2. Recall an incident in the recent past where you felt guilty. It may be a time when you raised your voice in an argument with a loved one, perhaps you were too judgmental and critical, or you feel guilty about overeating. Identify an instance where you experienced this feeling of guilt.
3. Envision the details about the incident that elicited your guilt feeling. Try to picture what actually happened as vividly as you can. You are not the event, argument, or guilt; you are merely witnessing what is happening from the perspective of your silent self.
4. Accept who you are and that what you did was meant to be. Then imagine how it would be possible to act differently in the future. Make a conscious decision to change your future response for the better.
5. Gradually allow your attention to enter your body. Become aware of the physical sensations that arise in your body because of the guilt feelings you’ve identified.
6. Let your attention pass through your body as you’re recalling this experience. Locate the sensations the memory brings up. Find where it is in your body you’re feeling and holding the guilt.
7. Now express that feeling. Place your hand on the part of your body where you sense that the feeling is located. Say it aloud: “It hurts here.” If you’re aware of more than one location for the pain, move your hand from place to place. At every location, pause for a moment and express what you’re feeling. Say, “It hurts here.”
8. Be aware that any painful feelings you experience are your feelings. These feelings are happening inside your body now as you remember the pain. While you’re remembering what happened, your body is reacting with muscle contractions and other responses within you.
9. You have a choice of how to interpret and respond to emotional turbulence. Recognizing this is taking responsibility for your feelings.
10. By taking responsibility for your feelings, you can also gain the power to make the pain and guilt melt away. You’re no longer blaming yourself or anyone else for having caused the pain, so you no longer need to depend on anyone else to make it go away. Hold that understanding in your consciousness for the next few moments.
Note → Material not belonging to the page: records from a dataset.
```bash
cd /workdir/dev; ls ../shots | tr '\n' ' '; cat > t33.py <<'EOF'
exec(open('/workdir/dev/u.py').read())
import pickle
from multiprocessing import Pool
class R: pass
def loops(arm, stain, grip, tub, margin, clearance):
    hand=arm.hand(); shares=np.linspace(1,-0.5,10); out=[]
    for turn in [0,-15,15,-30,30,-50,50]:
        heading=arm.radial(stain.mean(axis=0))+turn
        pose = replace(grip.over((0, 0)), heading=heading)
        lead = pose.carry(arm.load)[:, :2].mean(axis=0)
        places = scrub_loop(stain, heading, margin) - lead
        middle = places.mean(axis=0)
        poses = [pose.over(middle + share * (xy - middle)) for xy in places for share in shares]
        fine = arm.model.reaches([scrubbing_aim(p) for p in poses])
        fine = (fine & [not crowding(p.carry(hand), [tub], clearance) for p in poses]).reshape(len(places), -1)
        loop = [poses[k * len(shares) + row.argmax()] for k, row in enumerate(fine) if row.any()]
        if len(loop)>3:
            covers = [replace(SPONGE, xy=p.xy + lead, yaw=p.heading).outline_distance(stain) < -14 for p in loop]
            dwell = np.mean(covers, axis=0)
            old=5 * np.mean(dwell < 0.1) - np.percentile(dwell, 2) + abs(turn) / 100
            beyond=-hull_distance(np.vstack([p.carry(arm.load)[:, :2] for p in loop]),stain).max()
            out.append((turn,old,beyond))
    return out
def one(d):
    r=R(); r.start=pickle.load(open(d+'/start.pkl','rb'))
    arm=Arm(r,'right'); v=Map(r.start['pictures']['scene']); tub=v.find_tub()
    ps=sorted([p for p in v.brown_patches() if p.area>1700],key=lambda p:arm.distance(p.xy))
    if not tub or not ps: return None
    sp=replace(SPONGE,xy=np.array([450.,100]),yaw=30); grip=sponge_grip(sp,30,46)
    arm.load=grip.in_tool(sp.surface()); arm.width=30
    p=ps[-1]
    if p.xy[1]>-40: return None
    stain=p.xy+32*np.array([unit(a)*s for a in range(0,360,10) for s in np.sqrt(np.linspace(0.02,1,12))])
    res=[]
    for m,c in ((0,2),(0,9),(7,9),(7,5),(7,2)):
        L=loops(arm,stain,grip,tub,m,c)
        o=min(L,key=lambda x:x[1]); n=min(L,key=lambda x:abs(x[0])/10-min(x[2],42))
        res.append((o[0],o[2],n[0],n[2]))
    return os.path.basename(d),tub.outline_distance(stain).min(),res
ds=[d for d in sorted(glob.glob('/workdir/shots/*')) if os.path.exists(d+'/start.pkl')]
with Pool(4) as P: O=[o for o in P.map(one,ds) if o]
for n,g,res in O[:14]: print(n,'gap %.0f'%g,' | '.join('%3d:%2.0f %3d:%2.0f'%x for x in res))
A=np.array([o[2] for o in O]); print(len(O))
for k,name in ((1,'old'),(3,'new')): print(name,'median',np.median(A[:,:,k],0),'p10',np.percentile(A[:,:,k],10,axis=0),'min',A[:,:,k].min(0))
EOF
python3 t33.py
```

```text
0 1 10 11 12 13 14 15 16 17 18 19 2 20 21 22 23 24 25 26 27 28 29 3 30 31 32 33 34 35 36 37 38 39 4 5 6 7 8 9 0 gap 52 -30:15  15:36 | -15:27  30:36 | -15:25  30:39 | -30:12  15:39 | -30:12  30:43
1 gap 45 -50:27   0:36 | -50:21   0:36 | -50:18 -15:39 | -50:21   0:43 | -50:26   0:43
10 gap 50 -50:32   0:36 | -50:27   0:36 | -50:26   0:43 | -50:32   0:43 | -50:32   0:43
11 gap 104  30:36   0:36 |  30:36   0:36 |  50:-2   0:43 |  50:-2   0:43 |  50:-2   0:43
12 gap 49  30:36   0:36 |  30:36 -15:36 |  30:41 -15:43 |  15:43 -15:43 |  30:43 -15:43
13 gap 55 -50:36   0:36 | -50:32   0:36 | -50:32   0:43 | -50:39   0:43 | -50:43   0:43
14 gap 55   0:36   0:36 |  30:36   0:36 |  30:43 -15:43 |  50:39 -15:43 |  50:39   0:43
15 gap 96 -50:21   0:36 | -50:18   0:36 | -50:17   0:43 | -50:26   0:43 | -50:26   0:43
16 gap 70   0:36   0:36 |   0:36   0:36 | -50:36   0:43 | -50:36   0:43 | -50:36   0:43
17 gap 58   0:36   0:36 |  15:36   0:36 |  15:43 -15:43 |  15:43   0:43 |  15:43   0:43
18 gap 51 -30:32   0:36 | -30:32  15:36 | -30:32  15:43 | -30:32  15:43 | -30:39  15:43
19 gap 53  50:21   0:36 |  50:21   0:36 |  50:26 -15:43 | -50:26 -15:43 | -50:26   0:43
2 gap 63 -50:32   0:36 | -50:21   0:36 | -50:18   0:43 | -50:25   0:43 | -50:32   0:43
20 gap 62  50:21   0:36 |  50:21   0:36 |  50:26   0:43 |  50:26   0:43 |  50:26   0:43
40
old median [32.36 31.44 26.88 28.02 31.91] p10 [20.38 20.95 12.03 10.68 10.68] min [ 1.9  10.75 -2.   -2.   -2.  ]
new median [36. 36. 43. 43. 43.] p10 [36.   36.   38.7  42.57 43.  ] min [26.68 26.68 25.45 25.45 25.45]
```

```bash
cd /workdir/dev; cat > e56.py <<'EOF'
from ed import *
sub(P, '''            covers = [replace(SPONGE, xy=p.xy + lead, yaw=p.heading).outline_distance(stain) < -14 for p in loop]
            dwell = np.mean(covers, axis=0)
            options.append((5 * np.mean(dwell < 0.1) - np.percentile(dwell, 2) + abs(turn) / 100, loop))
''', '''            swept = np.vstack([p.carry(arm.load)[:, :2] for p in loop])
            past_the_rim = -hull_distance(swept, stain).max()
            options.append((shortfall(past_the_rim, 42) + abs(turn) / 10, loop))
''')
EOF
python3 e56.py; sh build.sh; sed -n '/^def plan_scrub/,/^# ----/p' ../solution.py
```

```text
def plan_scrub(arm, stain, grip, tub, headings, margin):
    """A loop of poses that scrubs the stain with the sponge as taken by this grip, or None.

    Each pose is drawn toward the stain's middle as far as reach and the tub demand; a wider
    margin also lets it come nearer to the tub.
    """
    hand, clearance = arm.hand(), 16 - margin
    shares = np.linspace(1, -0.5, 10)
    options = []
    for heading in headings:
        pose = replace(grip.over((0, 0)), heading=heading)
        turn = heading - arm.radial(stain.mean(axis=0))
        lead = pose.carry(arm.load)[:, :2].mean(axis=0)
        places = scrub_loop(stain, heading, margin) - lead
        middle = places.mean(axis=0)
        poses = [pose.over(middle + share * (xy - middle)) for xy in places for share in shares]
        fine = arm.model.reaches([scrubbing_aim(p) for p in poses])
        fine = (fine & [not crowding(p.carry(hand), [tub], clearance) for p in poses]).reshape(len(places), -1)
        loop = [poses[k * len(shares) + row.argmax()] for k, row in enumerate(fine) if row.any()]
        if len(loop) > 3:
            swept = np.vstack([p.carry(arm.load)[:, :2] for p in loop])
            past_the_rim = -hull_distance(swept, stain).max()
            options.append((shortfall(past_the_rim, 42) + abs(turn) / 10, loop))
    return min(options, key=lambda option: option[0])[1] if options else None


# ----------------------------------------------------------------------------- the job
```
11. Now prepare yourself to release the guilt. Place your attention on the part of your body where you’re holding the excessive guilt, and with every exhalation of your breath, have an intention of releasing that guilt. Just feel the painful sensation leaving your body with every breath. You may make an audible tone that resonates in that part of your body where the pain is localized to help loosen and lift the contraction away.
12. Keep in mind that no one can make you feel guilty. The real cause of your guilt was your own response. In your transformed state, you are now free. Imagine that you could speak to the person who was involved in the incident that made you feel guilty. What would you say to that person now? Share what happened without guilt, blame, or seeking approval. Whatever you say will be right for you.
13. Now you can celebrate your past painful guilt feelings as valuable steppingstones that brought you to a higher level of consciousness. What was previously a disconnected, destructive disabling guilt is now integrated and empowering for achieving your greater spiritual goal of teshuva. Instead of responding to the situation with a guilty consciousness, perpetuating the problem, you’ve turned it into an opportunity for spiritual transformation. That is something to celebrate! Go out for a nice dinner or buy yourself some flowers or a present to honor the new you!